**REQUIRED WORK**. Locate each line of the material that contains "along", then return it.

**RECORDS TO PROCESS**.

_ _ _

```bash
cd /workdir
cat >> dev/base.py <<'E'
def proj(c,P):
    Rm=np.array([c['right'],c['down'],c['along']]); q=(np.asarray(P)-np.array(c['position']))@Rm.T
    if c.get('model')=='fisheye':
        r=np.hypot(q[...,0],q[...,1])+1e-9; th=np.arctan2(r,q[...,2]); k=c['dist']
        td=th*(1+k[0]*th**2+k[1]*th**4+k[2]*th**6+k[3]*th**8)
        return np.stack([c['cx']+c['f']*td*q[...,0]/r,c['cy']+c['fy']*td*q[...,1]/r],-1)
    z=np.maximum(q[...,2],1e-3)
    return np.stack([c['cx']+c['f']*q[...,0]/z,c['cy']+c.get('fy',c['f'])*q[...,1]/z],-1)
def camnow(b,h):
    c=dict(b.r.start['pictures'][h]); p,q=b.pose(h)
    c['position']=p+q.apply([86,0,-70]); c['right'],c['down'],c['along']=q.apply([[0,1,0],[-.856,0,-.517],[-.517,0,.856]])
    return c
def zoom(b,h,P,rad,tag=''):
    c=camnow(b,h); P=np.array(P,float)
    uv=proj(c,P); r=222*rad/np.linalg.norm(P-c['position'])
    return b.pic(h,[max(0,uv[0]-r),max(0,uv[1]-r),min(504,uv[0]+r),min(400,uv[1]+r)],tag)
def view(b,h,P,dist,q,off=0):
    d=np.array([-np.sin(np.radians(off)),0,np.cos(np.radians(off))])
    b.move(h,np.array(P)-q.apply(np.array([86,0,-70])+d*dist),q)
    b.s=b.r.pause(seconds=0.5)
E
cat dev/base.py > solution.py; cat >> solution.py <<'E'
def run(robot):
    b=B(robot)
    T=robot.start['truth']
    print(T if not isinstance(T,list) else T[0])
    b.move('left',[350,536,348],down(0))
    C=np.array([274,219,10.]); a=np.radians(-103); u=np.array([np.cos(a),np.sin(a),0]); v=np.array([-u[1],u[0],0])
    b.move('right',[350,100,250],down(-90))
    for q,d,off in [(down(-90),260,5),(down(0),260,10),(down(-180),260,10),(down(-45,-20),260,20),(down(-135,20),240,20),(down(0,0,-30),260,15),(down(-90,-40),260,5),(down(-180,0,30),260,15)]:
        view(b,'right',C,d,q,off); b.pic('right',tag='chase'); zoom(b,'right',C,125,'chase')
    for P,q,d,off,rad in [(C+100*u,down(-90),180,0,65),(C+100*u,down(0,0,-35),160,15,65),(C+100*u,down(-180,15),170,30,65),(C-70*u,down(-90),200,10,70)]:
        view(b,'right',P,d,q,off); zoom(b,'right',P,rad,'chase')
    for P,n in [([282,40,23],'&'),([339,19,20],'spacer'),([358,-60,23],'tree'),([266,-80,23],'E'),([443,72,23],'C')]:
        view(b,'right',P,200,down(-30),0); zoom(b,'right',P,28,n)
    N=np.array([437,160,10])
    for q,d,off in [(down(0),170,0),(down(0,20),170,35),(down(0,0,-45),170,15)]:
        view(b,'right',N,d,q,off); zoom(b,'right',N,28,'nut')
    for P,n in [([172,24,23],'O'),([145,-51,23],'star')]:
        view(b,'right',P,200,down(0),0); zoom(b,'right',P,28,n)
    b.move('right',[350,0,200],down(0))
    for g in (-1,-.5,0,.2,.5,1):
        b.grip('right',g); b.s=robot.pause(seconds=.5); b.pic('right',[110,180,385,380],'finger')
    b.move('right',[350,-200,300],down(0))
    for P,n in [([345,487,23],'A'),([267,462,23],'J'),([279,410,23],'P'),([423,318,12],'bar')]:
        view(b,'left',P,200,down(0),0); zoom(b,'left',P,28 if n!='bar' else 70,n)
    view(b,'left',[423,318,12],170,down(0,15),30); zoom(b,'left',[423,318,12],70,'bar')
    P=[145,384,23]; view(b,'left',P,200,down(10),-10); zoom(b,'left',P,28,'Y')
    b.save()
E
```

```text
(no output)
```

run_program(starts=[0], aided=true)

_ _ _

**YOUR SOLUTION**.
    Rm=np.array([c['right'],c['down'],c['along']]); q=(np.asarray(P)-np.array(c['position']))@Rm.T
    c['position']=p+q.apply([86,0,-70]); c['right'],c['down'],c['along']=q.apply([[0,1,0],[-.856,0,-.517],[-.517,0,.856]])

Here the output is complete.